The most the public knows is that the search was in relation to presidential records, including some classified material, that Trump is alleged to have taken from the White House. The search came after the ex-President or his team failed to return documents that were property of the government and that authorities believed had national security implications, a person familiar with the matter told CNN on Tuesday. There were also suspicions over whether Trump’s representatives were being truthful about his haul, this source said.
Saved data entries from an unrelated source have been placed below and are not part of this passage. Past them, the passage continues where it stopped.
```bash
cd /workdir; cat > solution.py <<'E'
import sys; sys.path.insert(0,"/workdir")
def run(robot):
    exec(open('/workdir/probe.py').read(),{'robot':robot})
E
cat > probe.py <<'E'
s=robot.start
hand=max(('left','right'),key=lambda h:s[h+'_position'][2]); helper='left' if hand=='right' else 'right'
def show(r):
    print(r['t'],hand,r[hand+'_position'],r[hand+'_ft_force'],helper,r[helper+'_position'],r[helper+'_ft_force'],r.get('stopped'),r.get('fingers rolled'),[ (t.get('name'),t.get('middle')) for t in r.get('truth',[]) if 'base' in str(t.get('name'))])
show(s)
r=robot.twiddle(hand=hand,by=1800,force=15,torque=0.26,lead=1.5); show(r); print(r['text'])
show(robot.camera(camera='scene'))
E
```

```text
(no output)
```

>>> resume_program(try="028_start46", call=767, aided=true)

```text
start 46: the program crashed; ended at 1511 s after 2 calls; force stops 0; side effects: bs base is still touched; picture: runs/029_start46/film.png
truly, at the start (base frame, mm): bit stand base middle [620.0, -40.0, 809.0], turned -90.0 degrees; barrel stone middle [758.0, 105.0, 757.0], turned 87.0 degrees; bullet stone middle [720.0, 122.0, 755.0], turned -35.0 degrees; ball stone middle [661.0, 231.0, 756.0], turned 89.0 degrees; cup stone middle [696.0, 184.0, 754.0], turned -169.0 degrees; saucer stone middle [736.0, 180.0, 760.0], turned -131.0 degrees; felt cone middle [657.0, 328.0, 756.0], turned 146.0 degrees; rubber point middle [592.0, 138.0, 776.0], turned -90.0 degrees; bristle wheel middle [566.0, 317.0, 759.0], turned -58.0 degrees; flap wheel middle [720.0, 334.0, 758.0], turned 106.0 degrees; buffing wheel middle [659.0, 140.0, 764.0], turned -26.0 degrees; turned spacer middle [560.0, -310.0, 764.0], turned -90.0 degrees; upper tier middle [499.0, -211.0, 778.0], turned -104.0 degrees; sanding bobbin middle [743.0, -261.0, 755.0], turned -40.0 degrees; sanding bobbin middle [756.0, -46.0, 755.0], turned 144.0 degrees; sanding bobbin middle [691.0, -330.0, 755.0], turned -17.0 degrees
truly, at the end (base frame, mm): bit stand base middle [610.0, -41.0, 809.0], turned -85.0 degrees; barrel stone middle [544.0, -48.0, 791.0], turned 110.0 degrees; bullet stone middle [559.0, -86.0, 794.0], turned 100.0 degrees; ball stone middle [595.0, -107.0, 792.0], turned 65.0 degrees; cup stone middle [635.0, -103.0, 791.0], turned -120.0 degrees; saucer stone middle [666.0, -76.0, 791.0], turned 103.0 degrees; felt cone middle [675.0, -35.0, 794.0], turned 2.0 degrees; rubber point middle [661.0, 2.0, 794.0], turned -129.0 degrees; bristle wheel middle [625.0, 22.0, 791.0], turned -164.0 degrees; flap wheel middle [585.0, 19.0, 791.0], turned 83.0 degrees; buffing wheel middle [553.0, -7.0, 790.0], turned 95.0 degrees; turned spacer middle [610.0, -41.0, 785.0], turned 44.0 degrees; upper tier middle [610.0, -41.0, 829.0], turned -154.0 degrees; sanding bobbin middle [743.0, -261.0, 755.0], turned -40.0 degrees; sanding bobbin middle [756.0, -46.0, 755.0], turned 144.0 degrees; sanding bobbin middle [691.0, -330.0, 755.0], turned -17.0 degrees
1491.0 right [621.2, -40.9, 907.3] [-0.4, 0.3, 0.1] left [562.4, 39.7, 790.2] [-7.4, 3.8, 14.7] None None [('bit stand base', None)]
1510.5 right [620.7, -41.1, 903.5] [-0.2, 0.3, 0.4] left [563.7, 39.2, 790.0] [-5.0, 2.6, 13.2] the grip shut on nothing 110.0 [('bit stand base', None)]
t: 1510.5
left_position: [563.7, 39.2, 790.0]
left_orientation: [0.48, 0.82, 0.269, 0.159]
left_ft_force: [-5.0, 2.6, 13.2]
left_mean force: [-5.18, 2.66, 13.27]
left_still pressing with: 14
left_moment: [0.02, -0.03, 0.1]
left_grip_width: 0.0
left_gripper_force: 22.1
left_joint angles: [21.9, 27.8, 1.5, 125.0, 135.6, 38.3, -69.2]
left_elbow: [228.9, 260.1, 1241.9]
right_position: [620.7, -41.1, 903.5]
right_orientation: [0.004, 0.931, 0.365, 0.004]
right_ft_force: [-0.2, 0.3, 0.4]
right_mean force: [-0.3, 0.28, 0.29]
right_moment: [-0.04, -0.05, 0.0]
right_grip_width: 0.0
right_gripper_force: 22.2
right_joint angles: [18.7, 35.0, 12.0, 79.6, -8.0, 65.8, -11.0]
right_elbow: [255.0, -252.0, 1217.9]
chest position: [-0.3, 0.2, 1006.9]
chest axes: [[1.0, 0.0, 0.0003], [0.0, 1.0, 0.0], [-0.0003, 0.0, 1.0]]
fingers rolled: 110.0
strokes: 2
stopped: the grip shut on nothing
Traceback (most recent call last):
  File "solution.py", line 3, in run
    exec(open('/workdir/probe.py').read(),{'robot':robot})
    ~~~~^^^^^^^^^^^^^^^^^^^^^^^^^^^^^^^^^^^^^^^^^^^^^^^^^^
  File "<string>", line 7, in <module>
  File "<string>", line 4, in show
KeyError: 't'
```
But a strong sense of the unknown hangs over the entire case, which is fueling the conservative counter-attack and is also leading to a torrent of speculation about the motives for the search and the material that was taken away by FBI teams. And because government prosecutors don’t typically talk about ongoing investigations unless they reach a decision to charge someone — to ensure the integrity of the probe and the privacy of those under investigation — it is unlikely there will be clarity on the situation anytime soon.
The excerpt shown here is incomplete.